The restructure saw one department discontinued with the duties subsumed by another department. 101 employees, staff and contractors were terminated as these jobs were no longer required to be performed by anyone. 25 contractors were terminated, 26 employees were made redundant through voluntary redundancies, and 50 were removed by compulsory redundancies – 30 subject to an enterprise agreement. Of those employees who were not subject to an enterprise agreement, six applied to the Commission arguing they were unfairly dismissed under section 389(2) of the FW Act. They argued that under section 389(2), it would have been reasonable in all circumstances to be redeployed within the employer’s enterprise or within the enterprise of an associated entity of the employer.

Both parties accepted it was the employer’s responsibility to make reasonable efforts to redeploy the applicants. The applicants argued this responsibility extended to considering positions currently filled by labour hire workers and replacing them with the redundant employees. The applicants claimed there was an arbitrary quota system operating at Clermont Mine in respect of using labour hire and there was little effort on behalf of the employer in addressing the high level of contractors used at the mine. The applicants further submitted that they had the necessary skills to be effectively redeployed into work currently performed by labour hire workers.

The employer did not disagree with the skill sets of the applicants and agreed they could have effectively worked in the roles suggested. However, Mr Pretorius (the General Manager of the Clermont Mine) gave evidence that the employer’s business model relied upon the flexibility provided by labour hire. Workers employed directly by the employer were entitled to up to 35 days of leave per year; Mr Pretorius gave evidence that the contractors were therefore necessary to fill those gaps as the nature of the mine was such that it could not afford interruptions in its operations.

The employer also gave evidence that it had already removed some contractors and redeployed 14 employees into those roles and could not shed any more contractors as it needed that flexibility.

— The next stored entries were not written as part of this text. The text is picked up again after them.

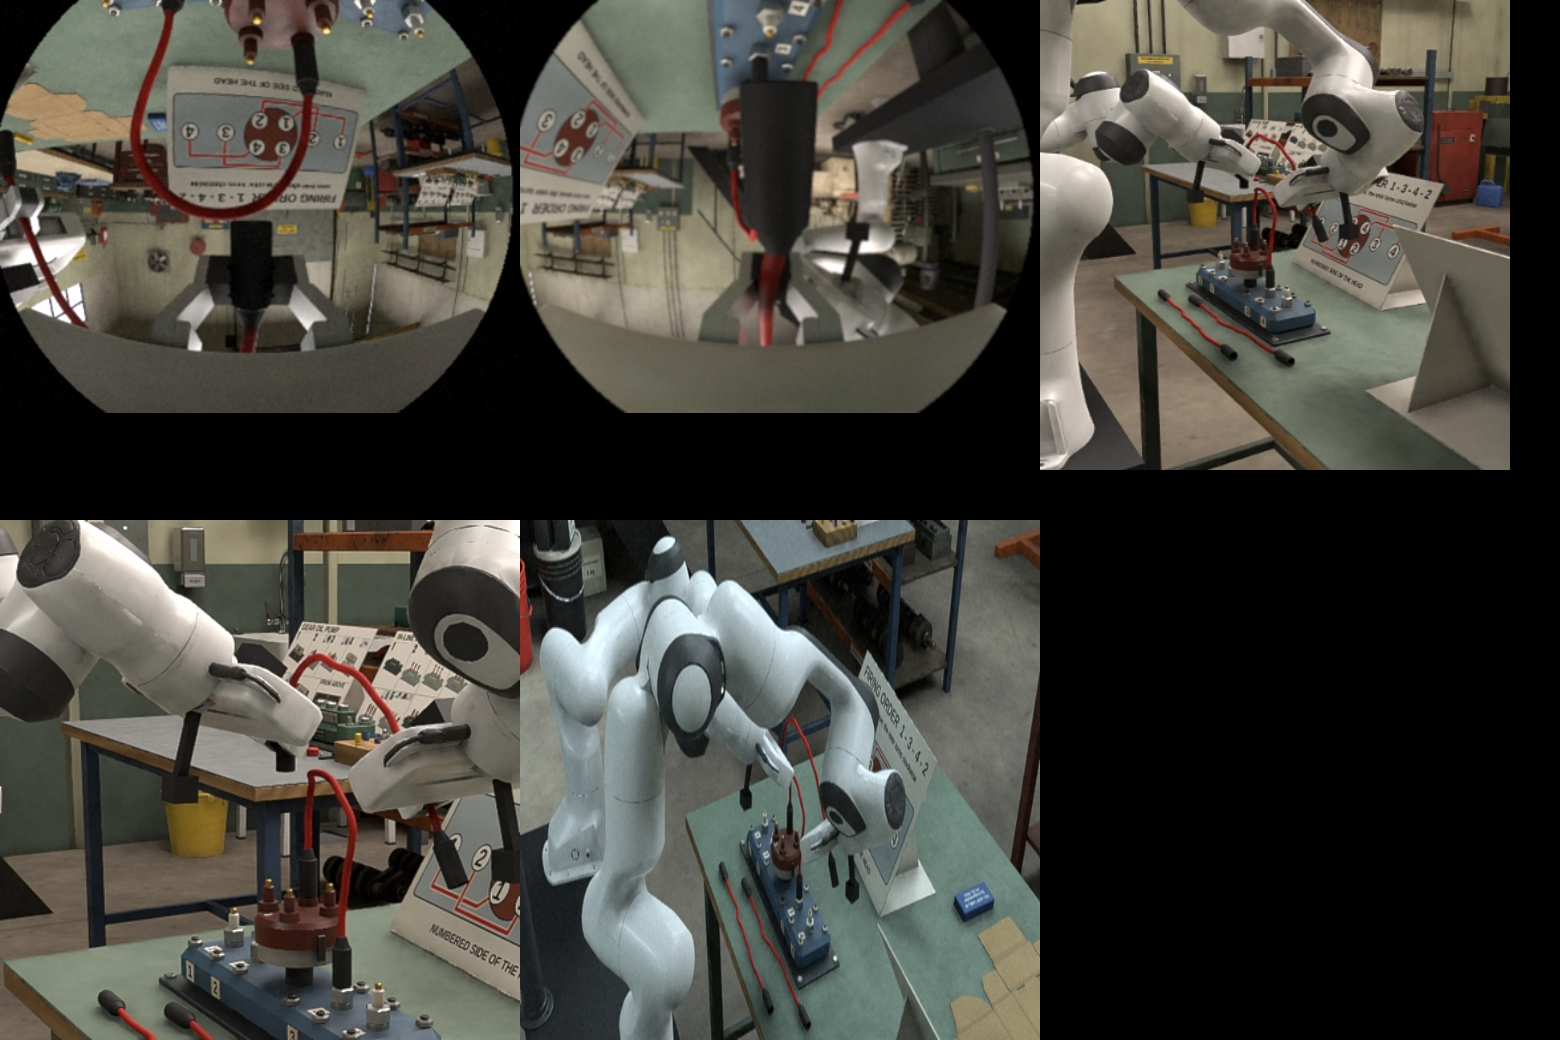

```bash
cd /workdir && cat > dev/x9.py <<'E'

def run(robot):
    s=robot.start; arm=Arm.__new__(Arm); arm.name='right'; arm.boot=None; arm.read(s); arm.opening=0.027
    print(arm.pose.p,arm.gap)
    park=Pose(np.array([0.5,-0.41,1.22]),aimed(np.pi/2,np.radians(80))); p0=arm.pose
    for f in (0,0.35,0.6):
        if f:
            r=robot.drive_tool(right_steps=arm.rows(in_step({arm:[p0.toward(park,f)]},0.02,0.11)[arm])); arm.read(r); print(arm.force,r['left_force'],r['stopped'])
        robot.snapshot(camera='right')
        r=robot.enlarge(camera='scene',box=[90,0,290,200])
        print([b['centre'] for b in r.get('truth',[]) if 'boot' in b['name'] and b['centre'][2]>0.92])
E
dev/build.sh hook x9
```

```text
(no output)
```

Further, the employer offered the applicants positions at associated entities located in Mt Isa and Abbott Point which the applicants turned down.


The Commission found the applicants’ dismissals were cases of genuine redundancy and the terminations could therefore not be unfair.

The Commission accepted the employer’s evidence and found that its use of labour hire was part of a legitimate business model that had been in place some time before the redundancies were contemplated. The Commission stated:

Requiring the Respondent to alter its business model in circumstances where there was a legitimate operational strategy in place requiring a certain ratio of labour hire is not appropriate and cannot be characterised as a reasonable requirement to impose upon the Respondent.

The Commission also found that there was no evidence of any arbitrary quota designed to deliberately minimise direct employment. The Commission noted that it is not “charged with the task of criticising the legitimate business models of companies in exercising its discretion pursuant to section 389(2) of the Act.

The Commission acknowledged that the strategy of maintaining some labour hire workers provided the employer enough flexibility to allow the business to respond to changes in its labour requirements and to perform specialised work. It accepted that the operations of a mine involved each task being “interdependent and part of a complex programme so that if one unit is unable to complete a task in the sequence, the operational processes will be significantly affected.”

The Commission also found that the employer made reasonable efforts to redeploy the applicants, the applicants were not targeted and their redundancies were part of some 101 redundancies at the Clermont mine during the downturn of the coal industry in Australia.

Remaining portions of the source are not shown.